Yesterday on Facebook someone challenged the idea that you must first be a long-time, dedicated reader before you can become a successful writer. He claimed to have read somewhere that a lifetime of reading only makes you a better reader and has nothing to do with your skills as a writer.
I thought about that and tried to imagine coming at writing without having a long history of reading for pleasure. As a kid I always had a book in my hand and preferred going off somewhere quiet to immerse myself in whatever story I happened to be reading that day.
At the same time, I recognized that not everybody did that, and especially not kids. I was teased for it, sometimes unmercifully, and I think now that I really did miss out on many childhood pleasures by refusing to engage in the real world, preferring an exotic or pretend world instead. Reading seemed natural. Moving from reading to writing almost had to happen.
But what about people who didn’t spend their early years reading but now want to write? They can’t go back and re-do the past and they can’t possibly catch up, but writing is all they want to do now. How will they do it? My answer to that person on Facebook, as I look at it now, was dismissive and cavalier and not at all helpful.
This is what I wrote:
If, as a writer, you don't have a long, varied background in reading how could you possibly know what works in writing and what doesn't? A lifetime of reading gives you an invaluable edge. Those words have seeped in, almost like osmosis, and you construct your own worlds, not by copying but by remembering and recognizing that certain words, certain ways of delivering them, have power. I pity the writer who thinks a lifetime of reading isn't good practice. Their work ahead will be so much harder.
So I’m asking you, because I can only look at it from my own sequestered point of view, can writers successfully navigate the process without being voracious readers first? Emphasis on ‘voracious’, because we can’t get through life without reading. We read instructions and labels and the news and enough to get through school, but is the need, the habit, the JOY of reading a prerequisite for writing?
And if it isn’t, how else do we learn to write?
Comments, as always, are open. I’d love to know how others come at this. The whole idea of becoming a writer is a constant mystery.
I agree with you 100%, Ramona -- can't be a writer unless you're a reader. The only caveat, I think, is the "lifetime reader" part -- if people didn't read as kids but they want to write as adults, fine. Read a lot. It's not impossible. It helps if you start when you're a child, but you're not doomed if you didn't.
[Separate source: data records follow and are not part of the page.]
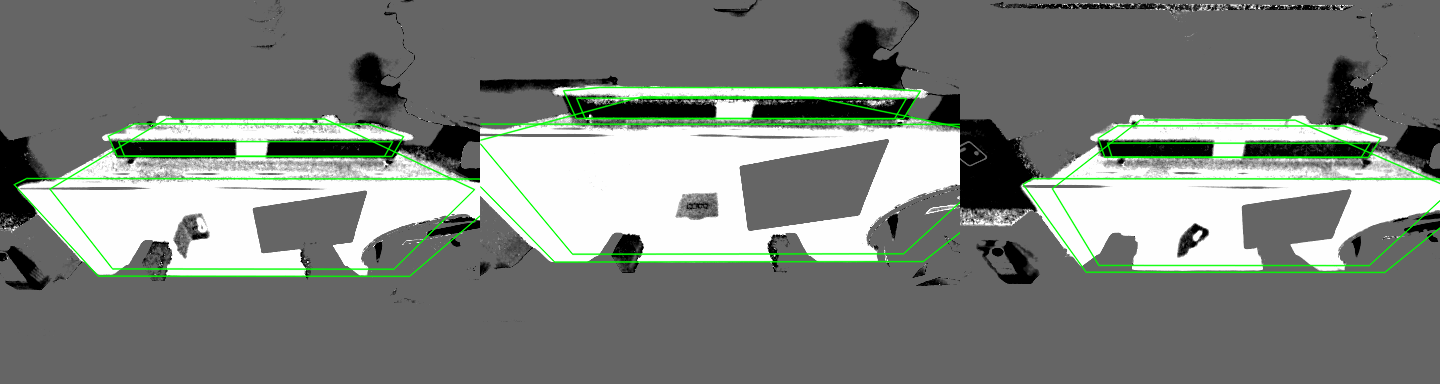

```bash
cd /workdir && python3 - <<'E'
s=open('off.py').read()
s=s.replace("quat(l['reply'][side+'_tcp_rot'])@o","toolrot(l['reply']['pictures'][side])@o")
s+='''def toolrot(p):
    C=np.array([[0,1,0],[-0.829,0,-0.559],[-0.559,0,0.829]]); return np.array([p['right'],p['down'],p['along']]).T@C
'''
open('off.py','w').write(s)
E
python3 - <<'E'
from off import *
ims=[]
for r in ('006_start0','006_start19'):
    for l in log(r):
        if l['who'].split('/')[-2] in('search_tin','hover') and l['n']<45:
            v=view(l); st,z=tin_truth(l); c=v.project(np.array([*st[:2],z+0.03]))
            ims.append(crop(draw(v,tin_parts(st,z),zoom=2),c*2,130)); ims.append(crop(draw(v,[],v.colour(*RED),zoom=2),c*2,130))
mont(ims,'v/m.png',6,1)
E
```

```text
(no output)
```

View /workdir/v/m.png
The idea that being a reader only makes you a better reader and has nothing to do with your skills as a writer is just poppycock 😂 Probably a statement made by someone who doesn't want to read. Sorry not sorry -- that's not how it works.
In language acquisition theory, there’s this idea that input has to proceed output. All humans have the innate ability to learn language, but their exposure to language is what ultimately drives their language ability and usage- what native language they speak, their vocabulary, grammatical structures, accent, etc.
I would imagine that reading has the same impact on writing. Much like oral language learning (both for native languages and discussed more prominently when talking about second language acquisition), there is likely a “critical period” when we’re younger in which the more we read, the better we get at it, and the more sophisticated language structures we pick up that we then in turn use in writing. Like another commenter said, it doesn’t mean that we can’t learn to write as adults, but we’re probably going to have a whole lot of reading to do (and maybe even writing workshops to attend) to catch up to our peers who have a lifetime of reading under their belts.